As we settle into our new norm, we decided to share some tips to help you adapt to the virtual workday as well as suggestions for managers to handle newly remote teams.


Personal Tips to Keep on Track

  • Wake up and get ready for the day like you're going into the office. Take a shower, change your clothes, prepare breakfast and brew some coffee. Doing this also helps get you to jump-start your day and mentally prepare yourself to begin work.
  • Do not work from your bed! Set up a dedicated workspace where you can focus on your daily tasks and train your brain to be more productive in the work environment you have created in your home. Plus, your bed or couch do not provide a very ergonomic friendly workspace.
  • Make lists to stay on schedule. At the beginning of your morning, you should know what tasks you must do for the day. Whether you write it down with pen and paper, use One Note or an organization app like Trello, it's essential to set realistic goals and stick to them.
  • Have face-to-face virtual meetings. Often, remote work gets lonely. Don't forget to reach out to your coworkers to keep your team connected. You can bring a bit of fun into your team's day by setting up a coffee meeting, yoga session or virtual happy hour.
  • Keep your mental health in mind. Be sure to take breaks throughout the day - go on a walk, meditate, or physically leave your workspace to decompress. Don't forget the importance of a support system. Since most of our social interactions have been stripped away, reach out to friends and family. FaceTime and video conferencing is a great way to provide a face-to-face connection.

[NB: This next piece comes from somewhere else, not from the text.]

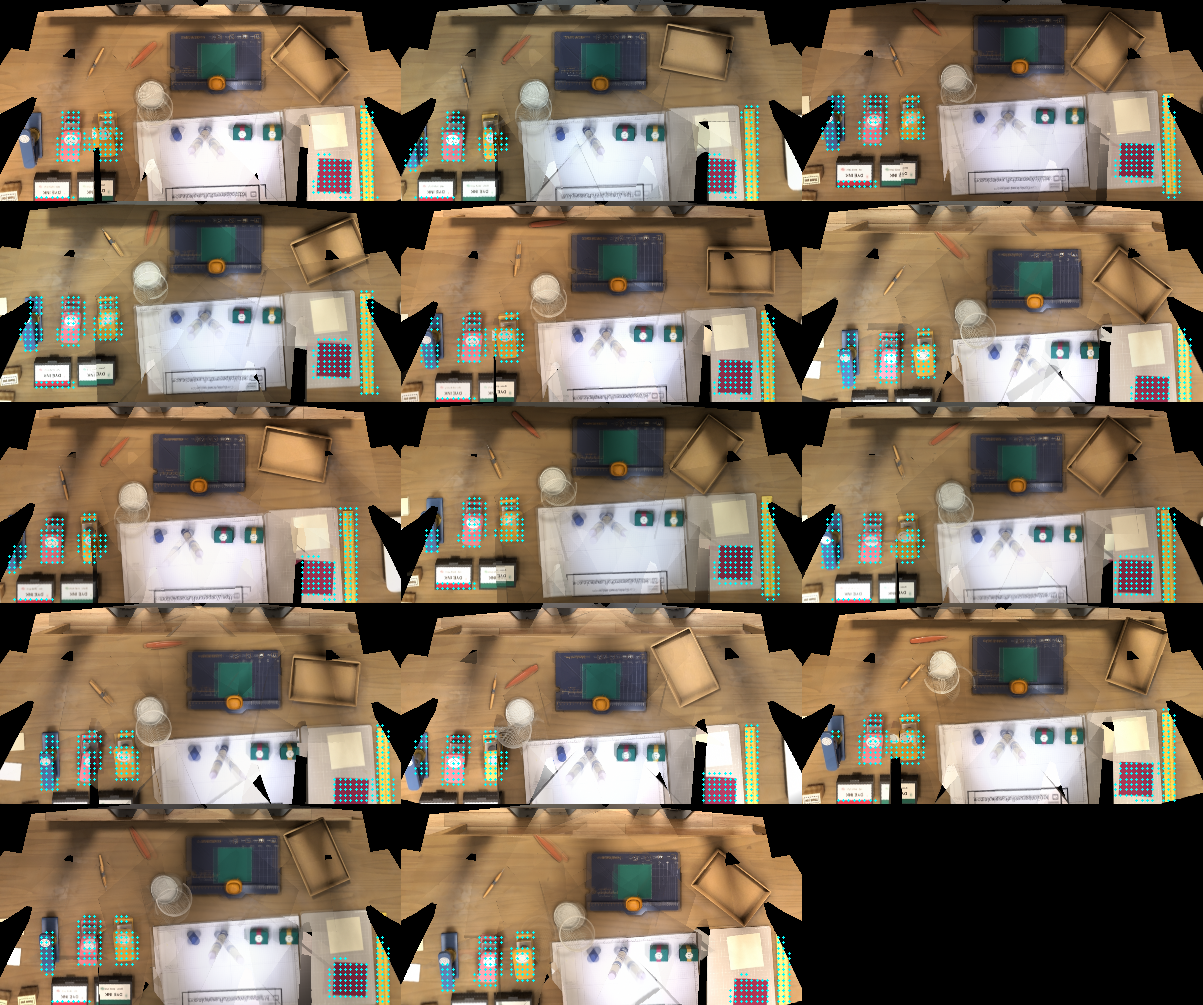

How to Manage a Remote Team

Working from home is a balancing act. While we all get used to being remote, it's okay to take time to learn how to juggle personal life and how to be a good employee. With many schools and daycares closed, many employees now have children at home that need assistance with virtual learning and no child-care available. Employees may also have other duties at home, including caring for elderly family members and pets. To help yourself and employees navigate these added responsibilities:
  • Set realistic expectations on accountability and productivity, including clear deadlines and achievable goals.
  • Communicate. Because you're not face-to-face, wires could get crossed. Use multiple channels to communicate. This can help cut down on miscommunication and help workers feel more included in day-to-day work.
  • Have weekly check-in meetings to create dialogue during this adjustment period. Employees will be grateful to express how they're feeling, share tips they've found useful and make personal connections with coworkers. Use platforms like Teams, Skype or Zoom for video calls.
  • Be flexible and make yourself available. Be sure your team knows how and when to reach you.


This is a new era for companies. One thing is for certain, we're all in this together. It will take a lot of creativity and trial and error, but we will pull through and find success.